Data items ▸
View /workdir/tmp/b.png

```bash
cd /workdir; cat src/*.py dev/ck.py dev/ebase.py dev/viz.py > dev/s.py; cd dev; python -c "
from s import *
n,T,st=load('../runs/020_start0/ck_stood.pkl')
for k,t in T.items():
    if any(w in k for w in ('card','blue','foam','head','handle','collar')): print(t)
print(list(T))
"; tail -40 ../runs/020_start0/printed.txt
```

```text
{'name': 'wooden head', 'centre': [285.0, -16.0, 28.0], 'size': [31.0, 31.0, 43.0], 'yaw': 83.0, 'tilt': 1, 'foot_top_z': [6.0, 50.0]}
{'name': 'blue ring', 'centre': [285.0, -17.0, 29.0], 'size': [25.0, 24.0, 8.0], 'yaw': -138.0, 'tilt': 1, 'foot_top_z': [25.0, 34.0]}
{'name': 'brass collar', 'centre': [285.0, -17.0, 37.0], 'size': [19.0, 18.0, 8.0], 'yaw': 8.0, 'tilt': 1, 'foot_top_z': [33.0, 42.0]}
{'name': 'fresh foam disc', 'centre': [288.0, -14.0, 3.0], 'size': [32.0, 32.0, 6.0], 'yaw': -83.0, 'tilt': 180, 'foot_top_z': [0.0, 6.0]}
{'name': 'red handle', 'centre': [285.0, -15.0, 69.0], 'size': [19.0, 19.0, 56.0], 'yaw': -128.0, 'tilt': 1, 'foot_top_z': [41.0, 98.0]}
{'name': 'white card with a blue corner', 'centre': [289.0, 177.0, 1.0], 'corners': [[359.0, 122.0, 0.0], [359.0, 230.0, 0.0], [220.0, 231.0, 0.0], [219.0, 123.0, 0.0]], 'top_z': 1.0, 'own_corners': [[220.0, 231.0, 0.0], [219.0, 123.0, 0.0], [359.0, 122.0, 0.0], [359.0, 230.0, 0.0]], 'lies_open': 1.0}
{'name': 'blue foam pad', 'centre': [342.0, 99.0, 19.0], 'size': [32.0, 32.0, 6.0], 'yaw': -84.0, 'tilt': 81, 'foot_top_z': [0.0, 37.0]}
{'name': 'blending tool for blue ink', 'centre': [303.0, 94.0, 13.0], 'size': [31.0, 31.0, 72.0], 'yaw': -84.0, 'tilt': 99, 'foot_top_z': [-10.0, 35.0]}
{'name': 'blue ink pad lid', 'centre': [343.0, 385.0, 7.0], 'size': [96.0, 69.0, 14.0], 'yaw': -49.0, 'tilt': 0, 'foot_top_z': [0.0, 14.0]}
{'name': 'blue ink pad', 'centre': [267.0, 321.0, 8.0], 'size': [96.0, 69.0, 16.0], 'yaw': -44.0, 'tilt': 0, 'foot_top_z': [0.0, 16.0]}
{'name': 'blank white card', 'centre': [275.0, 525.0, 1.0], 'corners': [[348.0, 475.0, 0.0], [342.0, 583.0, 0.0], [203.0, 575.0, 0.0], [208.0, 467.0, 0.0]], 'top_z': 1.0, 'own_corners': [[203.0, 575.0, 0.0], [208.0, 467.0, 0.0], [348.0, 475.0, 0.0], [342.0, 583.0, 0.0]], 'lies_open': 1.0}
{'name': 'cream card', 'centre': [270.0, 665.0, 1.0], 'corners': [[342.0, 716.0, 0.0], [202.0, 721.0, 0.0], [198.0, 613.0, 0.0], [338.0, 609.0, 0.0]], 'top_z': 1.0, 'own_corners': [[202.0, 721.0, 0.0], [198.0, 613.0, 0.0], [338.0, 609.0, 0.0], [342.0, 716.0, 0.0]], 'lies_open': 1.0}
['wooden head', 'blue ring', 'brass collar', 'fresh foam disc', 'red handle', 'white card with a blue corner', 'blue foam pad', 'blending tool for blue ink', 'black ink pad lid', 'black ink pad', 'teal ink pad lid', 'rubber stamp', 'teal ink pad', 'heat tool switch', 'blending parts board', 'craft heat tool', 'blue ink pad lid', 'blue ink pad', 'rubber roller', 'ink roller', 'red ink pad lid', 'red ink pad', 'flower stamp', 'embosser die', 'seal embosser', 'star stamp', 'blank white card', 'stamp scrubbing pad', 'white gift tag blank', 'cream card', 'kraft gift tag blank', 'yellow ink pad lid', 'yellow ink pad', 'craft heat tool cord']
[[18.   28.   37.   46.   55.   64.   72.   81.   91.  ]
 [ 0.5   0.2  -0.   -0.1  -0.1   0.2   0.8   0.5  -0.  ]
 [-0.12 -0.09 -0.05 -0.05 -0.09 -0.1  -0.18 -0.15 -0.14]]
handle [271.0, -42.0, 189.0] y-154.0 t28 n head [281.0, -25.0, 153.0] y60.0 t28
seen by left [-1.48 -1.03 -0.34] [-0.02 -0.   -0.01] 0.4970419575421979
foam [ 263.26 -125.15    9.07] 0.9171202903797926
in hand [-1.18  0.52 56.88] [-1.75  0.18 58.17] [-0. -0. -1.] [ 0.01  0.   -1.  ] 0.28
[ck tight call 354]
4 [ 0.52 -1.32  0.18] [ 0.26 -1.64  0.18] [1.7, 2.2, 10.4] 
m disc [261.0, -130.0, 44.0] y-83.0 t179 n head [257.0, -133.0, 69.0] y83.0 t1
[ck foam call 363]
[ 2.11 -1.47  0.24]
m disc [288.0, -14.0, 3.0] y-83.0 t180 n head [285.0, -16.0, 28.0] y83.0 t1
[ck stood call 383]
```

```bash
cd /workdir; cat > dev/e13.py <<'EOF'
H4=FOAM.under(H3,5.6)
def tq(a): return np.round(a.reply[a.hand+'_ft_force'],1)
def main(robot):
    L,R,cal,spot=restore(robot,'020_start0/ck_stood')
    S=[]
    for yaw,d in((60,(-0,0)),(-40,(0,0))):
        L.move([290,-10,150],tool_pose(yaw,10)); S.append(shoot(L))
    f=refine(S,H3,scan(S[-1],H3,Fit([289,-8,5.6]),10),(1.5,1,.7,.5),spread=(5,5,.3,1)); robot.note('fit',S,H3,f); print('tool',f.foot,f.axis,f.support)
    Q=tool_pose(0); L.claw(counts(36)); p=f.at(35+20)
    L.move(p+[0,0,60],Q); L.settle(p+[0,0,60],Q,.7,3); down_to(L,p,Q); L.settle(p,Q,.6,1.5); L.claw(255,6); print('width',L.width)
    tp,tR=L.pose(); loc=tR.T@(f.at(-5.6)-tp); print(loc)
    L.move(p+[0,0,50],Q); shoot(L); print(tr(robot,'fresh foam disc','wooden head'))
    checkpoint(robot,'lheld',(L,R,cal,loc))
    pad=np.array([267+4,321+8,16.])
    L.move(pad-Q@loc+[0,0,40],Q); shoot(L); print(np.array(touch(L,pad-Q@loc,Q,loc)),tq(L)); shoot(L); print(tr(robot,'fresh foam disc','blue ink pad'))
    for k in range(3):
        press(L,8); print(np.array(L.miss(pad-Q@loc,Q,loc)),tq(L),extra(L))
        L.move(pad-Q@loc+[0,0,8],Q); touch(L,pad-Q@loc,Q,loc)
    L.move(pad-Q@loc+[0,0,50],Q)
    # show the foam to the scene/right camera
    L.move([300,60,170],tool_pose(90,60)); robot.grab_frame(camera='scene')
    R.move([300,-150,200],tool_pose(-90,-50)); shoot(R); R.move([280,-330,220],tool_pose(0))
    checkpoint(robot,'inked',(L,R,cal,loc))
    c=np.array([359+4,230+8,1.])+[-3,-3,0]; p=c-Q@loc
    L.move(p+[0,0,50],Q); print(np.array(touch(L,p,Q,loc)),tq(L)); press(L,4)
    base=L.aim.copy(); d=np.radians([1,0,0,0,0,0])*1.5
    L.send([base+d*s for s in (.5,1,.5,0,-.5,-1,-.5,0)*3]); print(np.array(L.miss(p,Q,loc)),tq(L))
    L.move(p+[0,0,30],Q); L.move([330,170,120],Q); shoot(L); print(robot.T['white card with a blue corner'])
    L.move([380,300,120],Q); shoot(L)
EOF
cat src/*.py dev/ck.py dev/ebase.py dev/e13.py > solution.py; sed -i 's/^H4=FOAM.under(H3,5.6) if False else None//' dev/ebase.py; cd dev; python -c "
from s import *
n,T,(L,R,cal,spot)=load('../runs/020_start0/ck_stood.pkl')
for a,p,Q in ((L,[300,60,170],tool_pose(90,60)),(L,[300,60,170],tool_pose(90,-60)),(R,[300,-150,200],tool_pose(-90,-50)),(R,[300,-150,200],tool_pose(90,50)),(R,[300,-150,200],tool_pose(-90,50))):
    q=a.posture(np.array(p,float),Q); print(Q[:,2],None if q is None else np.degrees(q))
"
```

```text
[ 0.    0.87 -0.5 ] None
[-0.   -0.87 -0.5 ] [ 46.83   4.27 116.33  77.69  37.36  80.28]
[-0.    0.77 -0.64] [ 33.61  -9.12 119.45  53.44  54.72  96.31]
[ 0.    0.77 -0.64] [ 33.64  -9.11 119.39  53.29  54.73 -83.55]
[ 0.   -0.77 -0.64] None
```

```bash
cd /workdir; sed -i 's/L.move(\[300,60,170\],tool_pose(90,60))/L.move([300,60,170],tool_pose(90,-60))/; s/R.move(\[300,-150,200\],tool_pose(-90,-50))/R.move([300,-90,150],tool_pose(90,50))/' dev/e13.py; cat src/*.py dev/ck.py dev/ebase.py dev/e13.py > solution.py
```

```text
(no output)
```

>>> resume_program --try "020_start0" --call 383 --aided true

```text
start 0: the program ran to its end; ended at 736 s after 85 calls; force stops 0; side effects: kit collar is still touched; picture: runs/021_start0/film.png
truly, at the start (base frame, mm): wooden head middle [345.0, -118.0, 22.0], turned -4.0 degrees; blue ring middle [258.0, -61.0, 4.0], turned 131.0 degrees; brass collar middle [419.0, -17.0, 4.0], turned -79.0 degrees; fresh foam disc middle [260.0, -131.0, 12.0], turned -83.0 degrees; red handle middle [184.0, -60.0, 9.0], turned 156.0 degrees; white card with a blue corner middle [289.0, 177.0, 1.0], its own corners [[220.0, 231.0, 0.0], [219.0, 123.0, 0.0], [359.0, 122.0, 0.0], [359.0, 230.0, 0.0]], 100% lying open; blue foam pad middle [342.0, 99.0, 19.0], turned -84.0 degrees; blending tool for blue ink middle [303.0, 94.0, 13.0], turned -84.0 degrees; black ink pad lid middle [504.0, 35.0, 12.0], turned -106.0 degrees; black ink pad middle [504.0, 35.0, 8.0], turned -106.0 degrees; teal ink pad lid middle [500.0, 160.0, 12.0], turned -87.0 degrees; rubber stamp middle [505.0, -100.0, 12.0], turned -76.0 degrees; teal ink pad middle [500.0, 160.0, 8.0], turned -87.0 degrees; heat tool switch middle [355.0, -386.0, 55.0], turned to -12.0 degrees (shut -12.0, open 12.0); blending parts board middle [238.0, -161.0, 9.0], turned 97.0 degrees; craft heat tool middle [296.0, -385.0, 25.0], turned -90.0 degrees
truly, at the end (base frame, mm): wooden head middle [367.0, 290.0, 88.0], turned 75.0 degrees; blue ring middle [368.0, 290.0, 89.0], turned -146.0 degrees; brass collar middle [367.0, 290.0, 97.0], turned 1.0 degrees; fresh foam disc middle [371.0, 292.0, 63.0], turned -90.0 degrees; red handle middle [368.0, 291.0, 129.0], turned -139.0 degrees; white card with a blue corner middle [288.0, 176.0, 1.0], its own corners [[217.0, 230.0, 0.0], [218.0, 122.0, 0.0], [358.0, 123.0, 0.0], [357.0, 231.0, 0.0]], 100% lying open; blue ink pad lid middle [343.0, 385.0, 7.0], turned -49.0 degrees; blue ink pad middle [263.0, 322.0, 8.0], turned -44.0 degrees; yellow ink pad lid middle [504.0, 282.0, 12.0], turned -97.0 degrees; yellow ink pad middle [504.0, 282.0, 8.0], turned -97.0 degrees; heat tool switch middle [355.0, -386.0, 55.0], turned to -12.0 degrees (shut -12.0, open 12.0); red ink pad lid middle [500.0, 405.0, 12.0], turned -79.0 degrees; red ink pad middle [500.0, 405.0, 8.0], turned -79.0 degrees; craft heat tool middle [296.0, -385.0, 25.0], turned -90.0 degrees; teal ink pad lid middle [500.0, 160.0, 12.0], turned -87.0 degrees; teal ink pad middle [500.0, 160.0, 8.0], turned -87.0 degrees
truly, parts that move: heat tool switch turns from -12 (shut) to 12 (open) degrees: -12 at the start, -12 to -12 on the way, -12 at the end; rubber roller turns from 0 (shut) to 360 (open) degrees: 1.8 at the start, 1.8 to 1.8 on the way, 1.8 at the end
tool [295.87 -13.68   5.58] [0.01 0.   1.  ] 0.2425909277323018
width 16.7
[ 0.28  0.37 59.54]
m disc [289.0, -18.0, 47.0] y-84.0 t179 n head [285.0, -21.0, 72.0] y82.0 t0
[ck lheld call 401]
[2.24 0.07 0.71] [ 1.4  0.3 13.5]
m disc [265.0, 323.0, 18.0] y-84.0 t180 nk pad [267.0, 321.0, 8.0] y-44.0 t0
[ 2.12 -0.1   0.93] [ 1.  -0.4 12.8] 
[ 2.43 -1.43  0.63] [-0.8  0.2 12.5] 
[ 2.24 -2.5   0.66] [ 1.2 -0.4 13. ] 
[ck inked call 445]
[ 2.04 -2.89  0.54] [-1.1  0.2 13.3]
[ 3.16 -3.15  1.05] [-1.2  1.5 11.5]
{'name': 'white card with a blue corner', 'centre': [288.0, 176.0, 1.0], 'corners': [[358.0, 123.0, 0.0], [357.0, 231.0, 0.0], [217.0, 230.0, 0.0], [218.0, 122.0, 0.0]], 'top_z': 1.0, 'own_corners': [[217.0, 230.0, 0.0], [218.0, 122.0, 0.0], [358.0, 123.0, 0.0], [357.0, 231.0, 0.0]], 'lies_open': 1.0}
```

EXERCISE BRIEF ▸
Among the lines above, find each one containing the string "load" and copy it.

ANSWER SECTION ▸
n,T,st=load('../runs/020_start0/ck_stood.pkl')
n,T,(L,R,cal,spot)=load('../runs/020_start0/ck_stood.pkl')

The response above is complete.